AI MCP
If you already work with an AI assistant such as Claude or ChatGPT, the GIS Cloud MCP server lets you connect it directly to your GIS Cloud account. From inside your assistant, you can ask it to read, query, and change your GIS Cloud data in plain language — including things the in-app assistant doesn’t do on its own, such as building reports. This article explains what MCP is, how to connect it, and what your assistant can do once it is connected.
What is MCP?
MCP stands for Model Context Protocol — an open standard that lets external AI assistants connect to other tools and data. The GIS Cloud MCP server uses it to expose GIS Cloud’s functionality to any MCP-compatible client. You keep working in the AI assistant you already use — Claude.ai, ChatGPT, and an IDE coding agent — and that assistant gains a set of GIS Cloud “tools” it can use on your behalf.
GIS Cloud MCP is a separate way to use AI from the in-app Ask AI chat. Ask AI is a panel inside GIS Cloud; MCP brings GIS Cloud into the AI assistant of your choice.
Who is it for?
- Users who already work day to day with an AI assistant like Claude or ChatGPT and want their GIS Cloud data available there.
- Power users and developers who want to drive GIS Cloud through an AI assistant instead of the REST API.
- IDE and agent users who want a coding agent to work with GIS Cloud resources as part of a larger workflow.
How to connect
- In GIS Cloud, open My Account → GIS Cloud MCP. You will see your personal MCP server URL with a Copy button.
- In your AI assistant (Claude, ChatGPT, and so on), add that URL as an MCP server or connector.
- You are prompted to sign in to your GIS Cloud account. You can use your password, Google or Apple single sign-on. Your assistant never sees your password.
- On the consent screen, authorise access and choose what the assistant may do — read-only, or read and write — and which resources it may use.

What your assistant can do over MCP
Once connected and authorised, your assistant can call GIS Cloud tools whenever you ask for something. The tools cover:
- Maps — list, get, create, update, and delete maps, and render a thumbnail of a map so the assistant can “see” it.
- Layers — list layers on a map, get details and columns, create, update, and delete layers, and bind a form to a layer.
- Features — create, read, update (one or many at once), and delete the data on the map; bulk-update and select features.
- Tables — list, create, get details, delete, and truncate tables, and read and write rows.
- Forms — list, create, update, and bind forms to layers.
- Data and queries — run read, write, and confirmed (guarded) queries; get attribute statistics on a column; import a CSV or XLS into a new table.

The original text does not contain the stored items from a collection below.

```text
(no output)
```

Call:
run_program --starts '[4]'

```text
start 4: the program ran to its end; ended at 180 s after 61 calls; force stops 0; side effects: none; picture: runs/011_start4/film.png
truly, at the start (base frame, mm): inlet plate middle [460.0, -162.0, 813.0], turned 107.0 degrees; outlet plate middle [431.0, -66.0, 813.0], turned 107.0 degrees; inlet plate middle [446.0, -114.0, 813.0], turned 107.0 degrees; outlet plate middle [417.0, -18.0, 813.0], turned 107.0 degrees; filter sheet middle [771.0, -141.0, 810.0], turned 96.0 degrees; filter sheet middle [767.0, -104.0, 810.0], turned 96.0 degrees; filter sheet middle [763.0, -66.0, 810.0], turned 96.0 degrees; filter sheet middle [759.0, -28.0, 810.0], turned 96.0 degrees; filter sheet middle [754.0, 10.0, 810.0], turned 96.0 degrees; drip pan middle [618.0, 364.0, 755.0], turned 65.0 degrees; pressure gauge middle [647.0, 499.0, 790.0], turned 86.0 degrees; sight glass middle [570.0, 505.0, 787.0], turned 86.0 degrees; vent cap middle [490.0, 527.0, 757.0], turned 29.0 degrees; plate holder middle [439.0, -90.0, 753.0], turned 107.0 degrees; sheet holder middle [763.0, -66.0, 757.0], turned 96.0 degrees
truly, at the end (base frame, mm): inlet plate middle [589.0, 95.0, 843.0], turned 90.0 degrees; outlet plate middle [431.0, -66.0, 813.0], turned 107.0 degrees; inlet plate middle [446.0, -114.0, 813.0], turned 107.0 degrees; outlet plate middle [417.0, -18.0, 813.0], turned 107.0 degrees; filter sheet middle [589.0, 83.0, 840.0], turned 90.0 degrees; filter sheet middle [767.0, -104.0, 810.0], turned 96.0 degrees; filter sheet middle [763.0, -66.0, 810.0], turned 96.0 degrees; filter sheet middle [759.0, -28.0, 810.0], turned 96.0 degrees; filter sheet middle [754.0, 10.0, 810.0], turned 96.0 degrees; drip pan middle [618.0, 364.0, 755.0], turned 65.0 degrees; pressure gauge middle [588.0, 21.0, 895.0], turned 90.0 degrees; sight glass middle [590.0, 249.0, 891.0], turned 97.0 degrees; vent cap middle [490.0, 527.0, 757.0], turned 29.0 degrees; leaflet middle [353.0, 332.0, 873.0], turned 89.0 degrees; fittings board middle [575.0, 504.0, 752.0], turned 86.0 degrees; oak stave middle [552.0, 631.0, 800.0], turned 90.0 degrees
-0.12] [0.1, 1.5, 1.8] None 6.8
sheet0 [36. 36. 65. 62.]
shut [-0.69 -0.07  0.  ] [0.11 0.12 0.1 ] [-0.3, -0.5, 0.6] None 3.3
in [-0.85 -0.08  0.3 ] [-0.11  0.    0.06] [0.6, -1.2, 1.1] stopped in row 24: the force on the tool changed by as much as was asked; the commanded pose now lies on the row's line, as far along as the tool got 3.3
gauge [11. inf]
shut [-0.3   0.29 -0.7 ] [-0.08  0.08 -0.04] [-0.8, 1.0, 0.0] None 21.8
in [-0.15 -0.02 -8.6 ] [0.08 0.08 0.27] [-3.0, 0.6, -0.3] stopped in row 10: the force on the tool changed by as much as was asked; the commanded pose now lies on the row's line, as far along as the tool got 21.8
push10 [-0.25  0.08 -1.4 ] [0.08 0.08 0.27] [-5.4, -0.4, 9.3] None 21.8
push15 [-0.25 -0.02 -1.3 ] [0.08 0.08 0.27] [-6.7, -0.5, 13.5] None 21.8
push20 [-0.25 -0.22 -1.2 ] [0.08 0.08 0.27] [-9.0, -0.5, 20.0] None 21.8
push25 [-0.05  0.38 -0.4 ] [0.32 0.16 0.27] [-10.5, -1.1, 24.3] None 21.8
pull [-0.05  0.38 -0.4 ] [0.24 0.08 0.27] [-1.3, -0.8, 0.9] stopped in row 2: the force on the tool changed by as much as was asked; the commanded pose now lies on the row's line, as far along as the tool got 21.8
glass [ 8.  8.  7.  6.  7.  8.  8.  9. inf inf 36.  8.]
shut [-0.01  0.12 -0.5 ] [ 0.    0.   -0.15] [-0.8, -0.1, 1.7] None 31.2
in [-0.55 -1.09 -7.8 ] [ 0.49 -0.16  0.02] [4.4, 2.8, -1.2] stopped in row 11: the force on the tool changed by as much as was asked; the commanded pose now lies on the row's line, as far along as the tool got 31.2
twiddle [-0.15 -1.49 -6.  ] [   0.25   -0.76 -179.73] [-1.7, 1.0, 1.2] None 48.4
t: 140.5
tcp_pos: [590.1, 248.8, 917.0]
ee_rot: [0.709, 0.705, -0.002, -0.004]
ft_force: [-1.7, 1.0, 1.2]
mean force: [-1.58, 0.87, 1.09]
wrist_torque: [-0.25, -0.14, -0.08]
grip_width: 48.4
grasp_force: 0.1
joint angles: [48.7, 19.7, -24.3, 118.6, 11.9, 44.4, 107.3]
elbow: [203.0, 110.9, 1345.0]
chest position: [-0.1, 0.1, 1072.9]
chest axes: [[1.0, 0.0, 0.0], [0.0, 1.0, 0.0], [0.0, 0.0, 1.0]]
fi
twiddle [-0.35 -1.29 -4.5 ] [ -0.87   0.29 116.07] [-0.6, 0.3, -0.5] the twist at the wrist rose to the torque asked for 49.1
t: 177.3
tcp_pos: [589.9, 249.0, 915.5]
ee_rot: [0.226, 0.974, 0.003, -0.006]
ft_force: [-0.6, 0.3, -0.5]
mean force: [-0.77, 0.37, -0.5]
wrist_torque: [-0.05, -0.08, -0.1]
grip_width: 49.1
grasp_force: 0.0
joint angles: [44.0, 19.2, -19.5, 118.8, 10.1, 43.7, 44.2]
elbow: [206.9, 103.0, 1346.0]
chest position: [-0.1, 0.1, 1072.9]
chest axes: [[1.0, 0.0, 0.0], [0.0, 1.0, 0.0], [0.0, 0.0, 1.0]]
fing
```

- Files — list, read, upload, and delete files; create directories; and unzip archives.
- Bookmarks — list, create, update, and delete saved map views.
- Render, basemaps, and data sources — render a map and read basemaps and data sources.
- Account — get the current user.
Safety
GIS Cloud MCP is built so that an AI assistant cannot do anything you couldn’t do yourself, and cannot make irreversible changes without your say-so.
- Everything runs as you, through secure sign-in. Access is granted with OAuth, and the assistant inherits exactly your permissions.
- Read is the baseline; writing and deleting are gated. During authorisation, you decide whether the assistant may only read your data or also change it.
- Destructive actions need a two-step confirmation. When the assistant tries something destructive — for example, deleting a layer or updating many features — the first call returns a plain-language summary of what is about to happen, such as “About to delete layer ‘Sales Territories’ (1,234 features).” Nothing changes until you approve it. A confirmation can be used only once, so the same destructive action cannot be silently repeated.

How MCP differs from Ask AI?
- The interface is your AI assistant (Claude, ChatGPT, and so on), not a panel inside GIS Cloud.
- It works across your whole account, not just one open map. You can say “list all my maps”, and the assistant can find them.
- Conversations are not shared with the in-app Ask AI chat. The two are independent, both backed by the GIS Cloud REST API.